Dei 40.000 deportati italiani verso la Germania e la Polonia, ben 32.000 furono i politici e fra questi, oltre ai partigiani, vi furono gli operai degli scioperi del ’44, gli operai della Fiat, dell’Alfa Romeo, della Brown Boveri, del Corriere della Sera, della Edison, della Falk, della Innocenti, della Marelli, della Pirelli, della Philips, della Franco Tosi, della Triplex, della Ducati, della Weber, delle fabbriche di tessuti e di filati di Prato e di tante altre fabbriche che via via si unirono alla lotta che assunse poi dimensioni insurrezionali e che risultò decisiva -da Genova a Torino a Milano- per impedire lo smantellamento dell’apparato produttivo del paese da parte dell’esercito nazista in rotta.

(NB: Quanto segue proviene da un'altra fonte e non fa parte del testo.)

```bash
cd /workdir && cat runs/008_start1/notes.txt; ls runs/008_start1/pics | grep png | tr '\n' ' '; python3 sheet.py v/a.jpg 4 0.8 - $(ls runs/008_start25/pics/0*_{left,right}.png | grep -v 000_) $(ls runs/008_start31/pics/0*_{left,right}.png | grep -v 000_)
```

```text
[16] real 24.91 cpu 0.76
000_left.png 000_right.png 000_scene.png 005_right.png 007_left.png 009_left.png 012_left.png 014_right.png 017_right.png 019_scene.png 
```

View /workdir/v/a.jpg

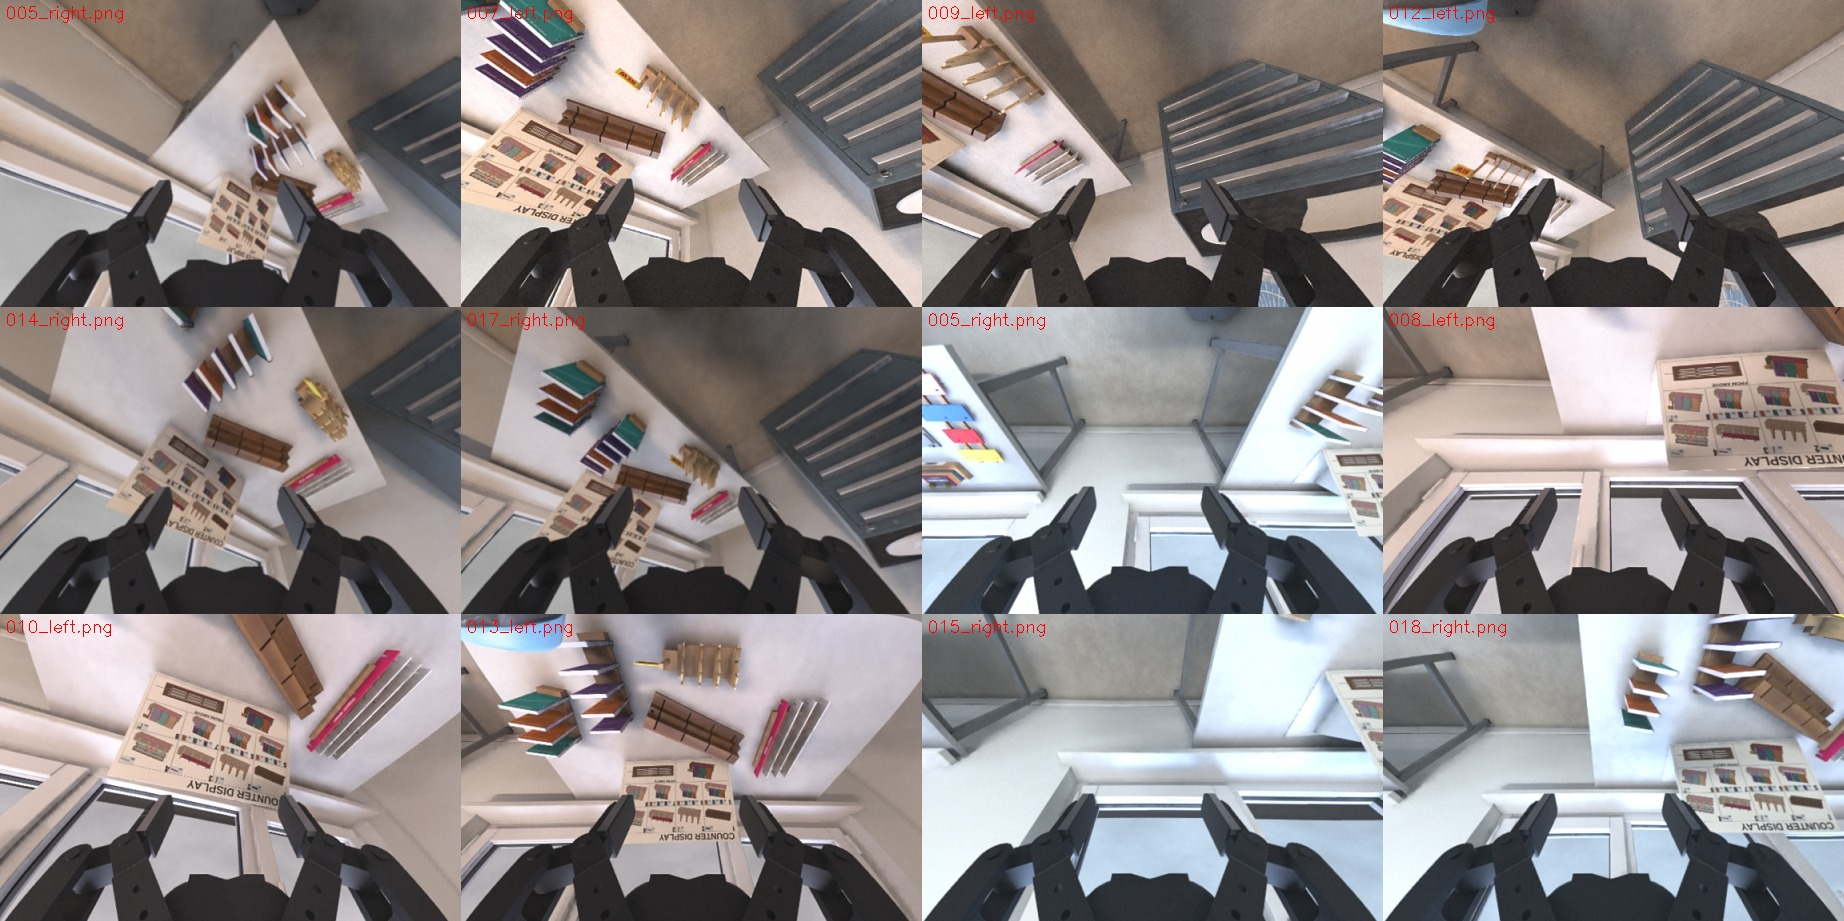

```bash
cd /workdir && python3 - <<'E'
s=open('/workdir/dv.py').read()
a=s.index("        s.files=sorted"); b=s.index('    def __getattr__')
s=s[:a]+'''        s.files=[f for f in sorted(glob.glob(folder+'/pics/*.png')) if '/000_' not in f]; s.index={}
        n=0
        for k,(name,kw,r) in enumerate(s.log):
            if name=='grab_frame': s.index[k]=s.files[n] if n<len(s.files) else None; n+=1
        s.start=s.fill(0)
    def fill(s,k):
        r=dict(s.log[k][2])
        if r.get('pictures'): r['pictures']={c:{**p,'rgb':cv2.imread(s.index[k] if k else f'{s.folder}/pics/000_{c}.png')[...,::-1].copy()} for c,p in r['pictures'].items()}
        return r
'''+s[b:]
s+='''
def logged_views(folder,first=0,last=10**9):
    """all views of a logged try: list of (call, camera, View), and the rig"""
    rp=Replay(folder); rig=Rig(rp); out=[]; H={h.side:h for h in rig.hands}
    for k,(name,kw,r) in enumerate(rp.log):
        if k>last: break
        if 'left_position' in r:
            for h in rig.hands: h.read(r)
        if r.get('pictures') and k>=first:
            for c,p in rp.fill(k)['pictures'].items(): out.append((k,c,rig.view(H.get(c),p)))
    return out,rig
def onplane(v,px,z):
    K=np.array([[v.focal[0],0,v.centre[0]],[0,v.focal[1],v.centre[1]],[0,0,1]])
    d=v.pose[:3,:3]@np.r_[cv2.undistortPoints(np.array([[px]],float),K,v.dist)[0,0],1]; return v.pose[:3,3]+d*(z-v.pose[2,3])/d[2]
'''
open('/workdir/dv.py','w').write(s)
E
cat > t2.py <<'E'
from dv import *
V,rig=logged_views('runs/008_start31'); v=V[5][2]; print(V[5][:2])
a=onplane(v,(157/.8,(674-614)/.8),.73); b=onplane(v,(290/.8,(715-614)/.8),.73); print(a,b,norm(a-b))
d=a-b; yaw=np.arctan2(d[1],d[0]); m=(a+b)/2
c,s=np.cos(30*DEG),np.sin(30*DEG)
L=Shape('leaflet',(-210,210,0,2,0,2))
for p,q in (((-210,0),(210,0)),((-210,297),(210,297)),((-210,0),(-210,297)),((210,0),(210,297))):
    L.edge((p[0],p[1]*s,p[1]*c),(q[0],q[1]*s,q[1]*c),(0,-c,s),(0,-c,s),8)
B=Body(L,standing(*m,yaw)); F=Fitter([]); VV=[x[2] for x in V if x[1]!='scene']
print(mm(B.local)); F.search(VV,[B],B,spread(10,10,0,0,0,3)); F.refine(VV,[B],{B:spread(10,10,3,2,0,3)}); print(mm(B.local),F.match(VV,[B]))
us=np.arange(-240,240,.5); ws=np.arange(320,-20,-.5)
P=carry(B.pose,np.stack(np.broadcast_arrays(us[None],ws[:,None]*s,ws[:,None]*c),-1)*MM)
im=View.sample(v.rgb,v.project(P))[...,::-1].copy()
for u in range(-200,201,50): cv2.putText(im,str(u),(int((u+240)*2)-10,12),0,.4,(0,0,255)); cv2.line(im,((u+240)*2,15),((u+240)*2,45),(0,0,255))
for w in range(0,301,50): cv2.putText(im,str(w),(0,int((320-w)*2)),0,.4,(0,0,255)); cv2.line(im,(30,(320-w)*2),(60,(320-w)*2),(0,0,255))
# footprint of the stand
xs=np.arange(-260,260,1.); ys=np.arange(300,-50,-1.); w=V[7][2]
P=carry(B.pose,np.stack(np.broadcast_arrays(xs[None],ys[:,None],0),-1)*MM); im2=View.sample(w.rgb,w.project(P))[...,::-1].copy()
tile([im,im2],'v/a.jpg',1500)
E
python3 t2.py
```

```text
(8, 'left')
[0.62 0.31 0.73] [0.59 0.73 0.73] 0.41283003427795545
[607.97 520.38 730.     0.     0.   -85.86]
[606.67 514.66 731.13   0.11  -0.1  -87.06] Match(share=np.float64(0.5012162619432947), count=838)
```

Del resto, sin da dopo l’8 settembre del ’43, le prime strutture a ricostituirsi, in un’Italia sfasciata, furono proprio le Camere del Lavoro. Sarà proprio con questa realtà -come scrive Adolfo Pepe- che dovranno misurarsi le forze angloamericane che saranno costrette a rivedere le loro originarie strategie di occupazione militare e di trasformazione dell’Italia in un semplice protettorato politico.
È grazie a questo decisivo contributo che l’Italia non finì come la Germania, la quale uscì dalla sconfitta militare priva di un atto costituente fondante. Ed è questo -ci ricorda ancora Pepe- che permette a Giuseppe di Vittorio di rivendicare alla terza sottocommissione della Costituente il diverso peso specifico del capitale e del lavoro nella edificazione del nuovo stato repubblicano.
Insomma, per dirla con le lucide parole di Marco Revelli, l’antifascismo sociale cosituì il tramite attraverso il quale masse ampie furono strappate ad una millenaria subalternità culturale, politica, esistenziale e furono trascinate al livello del protagonismo storico, riuscendo finalmente a saldare -in uno dei pochi momenti alti della nostra storia- istanza di emancipazione sociale e progetto di costituzione di uno stato nuovo…e fu ancora da quell’istanza che derivò un’idea di democrazia radicale, partecipata, sociale che -sia pure parzialmente- trapassò nella Costituzione.
È proprio contro questa idea di democrazia progressiva, di democrazia in sviluppo affidata al protagonismo sociale –e non solo ad una dialettica tutta interna alle istituzioni o al ceto politico- che si è periodicamente scatenata la reazione delle classi dominanti.
Del resto, la Resistenza e poi la Costituzione non chiudono soltanto i conti con il ventennio fascista, con la dittatura, con la barbarie della guerra, contro la quale la Costituzione formula le parole più nette e definitive che sia possibile immaginare. La Resistenza e la Costituzione superano di slancio anche il vecchio stato liberale e tutti gli elementi intrinsecamente autoritari che il vecchio stato liberale aveva ereditato dagli esiti del processo risorgimentale. Si realizza così un originalissimo intreccio fra libertà, diritti individuali, stato di diritto e giustizia sociale, fondato su un progetto politico di uguaglianza e si afferma un’idea forte di sovranità popolare fondata sulla partecipazione e sul ruolo centrale che nel processo democratico hanno il lavoro e le classi lavoratrici.
Questo fa della Resistenza e del suo prodotto politico più conseguente una vera e propria rivoluzione democratica.